Taiwanese...what does it mean to be taiwanese?
I look at my body, and there are two places that prove that I was born Taiwanese. One can be 'fixed,' the other will be a permanent reminder on my left shoulder.
What does it mean to have Taiwanese pride? Hoikken, Hakka, Mountain Folk. What does it mean to be native? Why do we seek so much in order to gain our own independence.
Taiwanese culture and education is different from China's. We still teach the traditional Confucianism values in class. We read the famous literature and poems of Chinese past. We go through the motions.
What does it mean to really be taiwanese? Does it mean we know all the tourist sites? Or does it mean we can name every store that has ever been on our block the last 20 years, watched them go up and get torn down, watch them switch hands and owners. From a side-street restaurant to a video store, then to a 7-11. Those motorcycle shops and cell-phone corners. Remember under the bridges we used to play? Remember the elementary schools we used to sweep? Remember the parks we were taken by our parents to set off fireworks at New Years?
I was brought up Taiwanese. I ate Taiwanese food, taught Taiwanese culture, and seen Taiwanese pride. But my family, both sides, do not want any part of it. My grandparents were sent to japan, my other grandparents escaped massacre from the civil war. Where is the pride, when families are torn apart and lives are destroyed?
Pride: All pride is sin, and so national pride is just another sin right? We say the word pride as if its a blessing or a strength. But pride is pride, and it stems from the sinful nature we all have in ourselves. And there is evidence where it manifests. As if i'm going to embody Taiwanese pride that allowed youths to beat my dad over and over again. As if i'm going to embody the pride that cursed my family, and cursed many others. As if i'm going to embody the pride that is choking and destroying the island of Formosa, Beautiful Isle.

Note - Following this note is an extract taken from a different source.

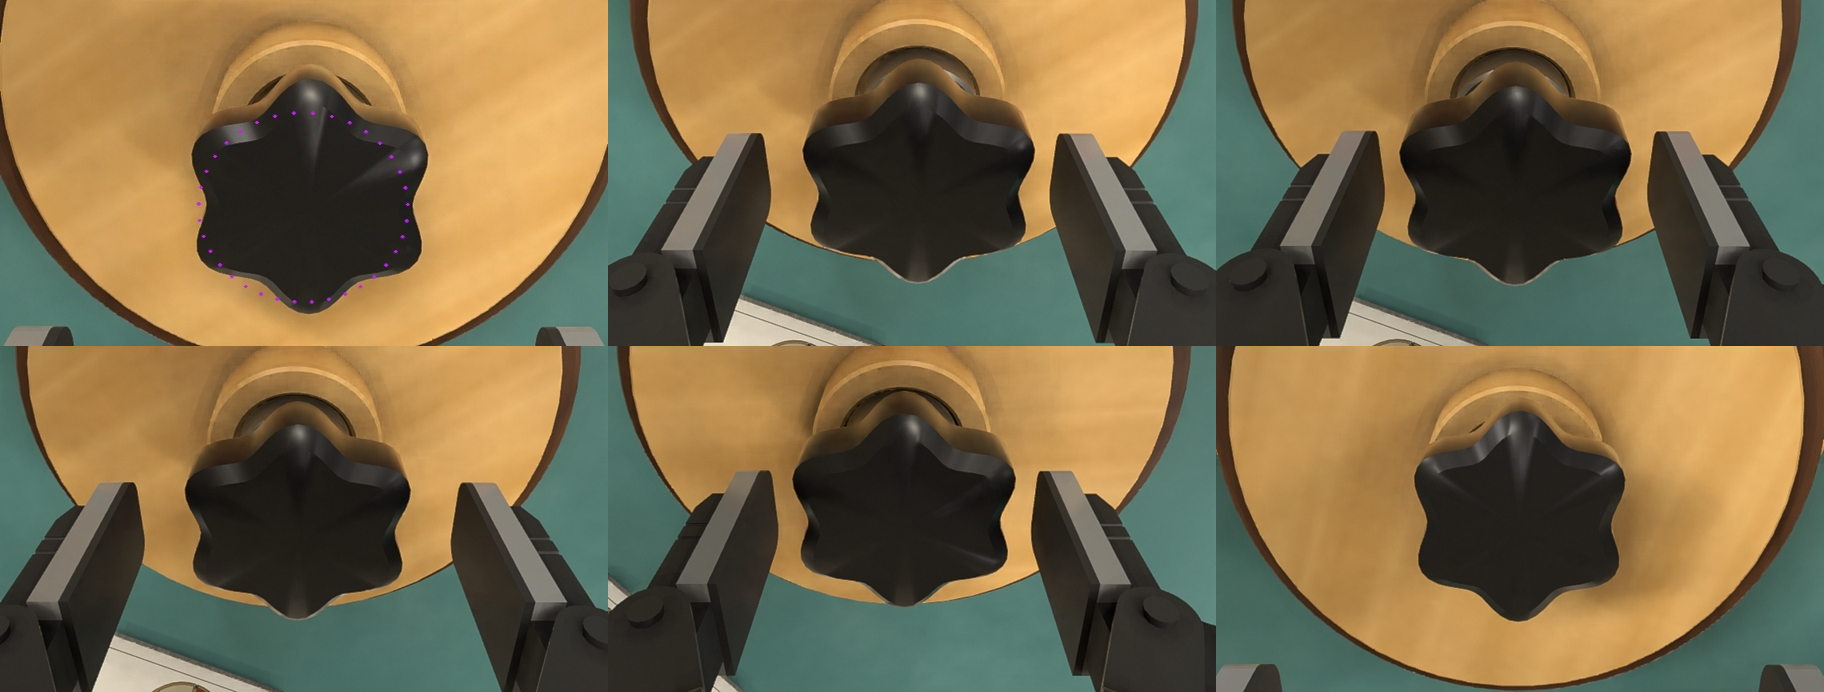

The 10 golden years are gone, and the reason was Taiwanese pride. God cannot penetrate Taiwan's shores, and it is because of Taiwanese pride. People die everyday, and its because of pride.
I love Taiwan, as much as I hate America. There was a chance that i could have grew up there. There was a chance I would never have left its shores. If that happened, maybe I wouldn't have to struggle with my bitterness and past. Maybe I could have the glorious life my cousins have. Haha...glorious. Whats so glorious about a country that cannot hold any future for its youth?
I believe I have more Taiwanese culture embodied into me and my upbringing than almost all other Taiwanese-Americans I know, at Washu, California, home. But i do not share their pride. All i share is the suffering of the people of Taiwan, but the beauty and culture that is there as well. That is why I can connect with people who have lived their entire lives in Taiwan, look at Google Earth and point to the points on the map where we as children once roam and played. Picking up BB's, catching tadpoles, lounging around in the Taiwanese humid sun. Anyone can eat the food, anyone can shop and visit tourist sites, but its whole different story to live as a local.
2 summers ago, I visited Taiwan for the first time as a tourist. It broke my heart that I could no longer call it my home.
How can there be a world where Love and Pride exist intertwined?